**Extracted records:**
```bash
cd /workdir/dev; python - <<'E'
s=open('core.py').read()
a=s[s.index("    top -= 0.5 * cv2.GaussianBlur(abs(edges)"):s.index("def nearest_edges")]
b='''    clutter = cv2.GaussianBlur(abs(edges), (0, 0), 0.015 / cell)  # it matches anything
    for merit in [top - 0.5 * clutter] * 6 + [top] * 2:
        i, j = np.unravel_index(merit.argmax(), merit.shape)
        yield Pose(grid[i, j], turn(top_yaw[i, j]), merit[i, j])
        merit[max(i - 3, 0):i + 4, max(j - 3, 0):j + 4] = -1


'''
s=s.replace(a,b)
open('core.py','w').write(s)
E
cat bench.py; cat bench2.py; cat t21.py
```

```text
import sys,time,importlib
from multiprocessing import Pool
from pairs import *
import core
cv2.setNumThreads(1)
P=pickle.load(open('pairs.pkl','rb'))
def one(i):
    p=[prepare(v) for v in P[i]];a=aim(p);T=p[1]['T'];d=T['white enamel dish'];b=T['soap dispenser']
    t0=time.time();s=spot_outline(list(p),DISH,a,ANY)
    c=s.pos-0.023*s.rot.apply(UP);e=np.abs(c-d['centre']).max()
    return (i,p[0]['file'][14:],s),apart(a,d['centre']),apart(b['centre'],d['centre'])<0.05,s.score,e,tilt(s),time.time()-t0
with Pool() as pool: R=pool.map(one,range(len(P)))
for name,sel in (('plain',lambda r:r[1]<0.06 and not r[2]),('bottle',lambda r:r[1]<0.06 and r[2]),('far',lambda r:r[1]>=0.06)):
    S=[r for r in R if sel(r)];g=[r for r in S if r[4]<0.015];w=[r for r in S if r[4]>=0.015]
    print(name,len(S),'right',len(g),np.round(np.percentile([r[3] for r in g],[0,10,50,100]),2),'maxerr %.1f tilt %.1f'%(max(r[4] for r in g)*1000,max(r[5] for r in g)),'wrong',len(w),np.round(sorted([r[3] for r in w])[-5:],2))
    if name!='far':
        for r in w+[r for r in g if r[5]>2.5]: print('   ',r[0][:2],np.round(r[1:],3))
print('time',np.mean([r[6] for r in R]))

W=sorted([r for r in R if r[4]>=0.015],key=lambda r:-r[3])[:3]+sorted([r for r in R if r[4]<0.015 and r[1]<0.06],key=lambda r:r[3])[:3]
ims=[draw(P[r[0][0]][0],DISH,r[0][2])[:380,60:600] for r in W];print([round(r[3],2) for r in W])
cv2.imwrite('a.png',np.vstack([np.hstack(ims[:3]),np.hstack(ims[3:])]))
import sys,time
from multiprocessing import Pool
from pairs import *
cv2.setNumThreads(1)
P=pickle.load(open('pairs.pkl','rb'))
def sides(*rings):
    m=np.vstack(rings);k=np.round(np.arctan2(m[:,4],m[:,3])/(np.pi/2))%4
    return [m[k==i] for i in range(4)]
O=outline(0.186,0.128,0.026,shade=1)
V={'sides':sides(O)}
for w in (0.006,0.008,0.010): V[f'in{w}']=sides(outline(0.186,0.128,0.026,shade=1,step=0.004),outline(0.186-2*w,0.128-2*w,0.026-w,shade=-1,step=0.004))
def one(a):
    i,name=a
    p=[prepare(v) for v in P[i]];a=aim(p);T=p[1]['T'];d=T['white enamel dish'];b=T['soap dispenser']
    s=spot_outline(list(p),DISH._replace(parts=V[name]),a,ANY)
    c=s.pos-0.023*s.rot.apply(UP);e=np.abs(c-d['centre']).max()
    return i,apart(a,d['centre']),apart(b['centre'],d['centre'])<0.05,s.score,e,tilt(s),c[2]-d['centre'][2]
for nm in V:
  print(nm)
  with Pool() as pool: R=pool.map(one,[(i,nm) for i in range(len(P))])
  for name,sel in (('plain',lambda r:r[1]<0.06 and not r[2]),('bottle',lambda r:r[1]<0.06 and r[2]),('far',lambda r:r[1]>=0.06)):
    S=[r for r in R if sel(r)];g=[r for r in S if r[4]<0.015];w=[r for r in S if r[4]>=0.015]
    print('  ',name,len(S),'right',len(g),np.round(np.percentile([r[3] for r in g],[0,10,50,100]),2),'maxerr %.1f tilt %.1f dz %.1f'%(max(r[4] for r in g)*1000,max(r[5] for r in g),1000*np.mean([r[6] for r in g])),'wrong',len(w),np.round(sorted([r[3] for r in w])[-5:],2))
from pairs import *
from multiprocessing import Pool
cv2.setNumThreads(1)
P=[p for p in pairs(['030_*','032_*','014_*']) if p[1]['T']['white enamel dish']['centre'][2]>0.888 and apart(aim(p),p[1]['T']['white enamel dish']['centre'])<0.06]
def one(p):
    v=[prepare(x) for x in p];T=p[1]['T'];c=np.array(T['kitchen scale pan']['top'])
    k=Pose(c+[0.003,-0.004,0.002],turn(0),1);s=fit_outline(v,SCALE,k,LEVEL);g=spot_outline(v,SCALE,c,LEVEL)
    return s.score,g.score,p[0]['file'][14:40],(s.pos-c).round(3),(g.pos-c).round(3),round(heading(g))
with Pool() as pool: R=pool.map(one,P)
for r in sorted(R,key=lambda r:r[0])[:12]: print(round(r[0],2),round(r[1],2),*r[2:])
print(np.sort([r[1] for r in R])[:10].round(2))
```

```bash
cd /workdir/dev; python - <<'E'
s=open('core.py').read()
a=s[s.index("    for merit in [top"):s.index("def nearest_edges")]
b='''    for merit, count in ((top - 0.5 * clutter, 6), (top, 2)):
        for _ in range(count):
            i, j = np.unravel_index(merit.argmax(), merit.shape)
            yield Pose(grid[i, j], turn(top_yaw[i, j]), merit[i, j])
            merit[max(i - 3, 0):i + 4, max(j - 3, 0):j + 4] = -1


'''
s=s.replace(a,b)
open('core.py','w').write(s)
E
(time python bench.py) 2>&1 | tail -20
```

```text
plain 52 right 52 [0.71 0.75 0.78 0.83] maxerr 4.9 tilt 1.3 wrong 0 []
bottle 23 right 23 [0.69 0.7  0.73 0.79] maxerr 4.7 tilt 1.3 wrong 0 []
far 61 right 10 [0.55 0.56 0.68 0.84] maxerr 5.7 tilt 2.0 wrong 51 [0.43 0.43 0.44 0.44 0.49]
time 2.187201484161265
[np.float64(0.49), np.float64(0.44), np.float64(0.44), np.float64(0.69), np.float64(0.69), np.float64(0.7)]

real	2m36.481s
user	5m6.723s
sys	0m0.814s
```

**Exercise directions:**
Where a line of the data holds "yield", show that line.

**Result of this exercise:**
        yield Pose(grid[i, j], turn(top_yaw[i, j]), merit[i, j])
            yield Pose(grid[i, j], turn(top_yaw[i, j]), merit[i, j])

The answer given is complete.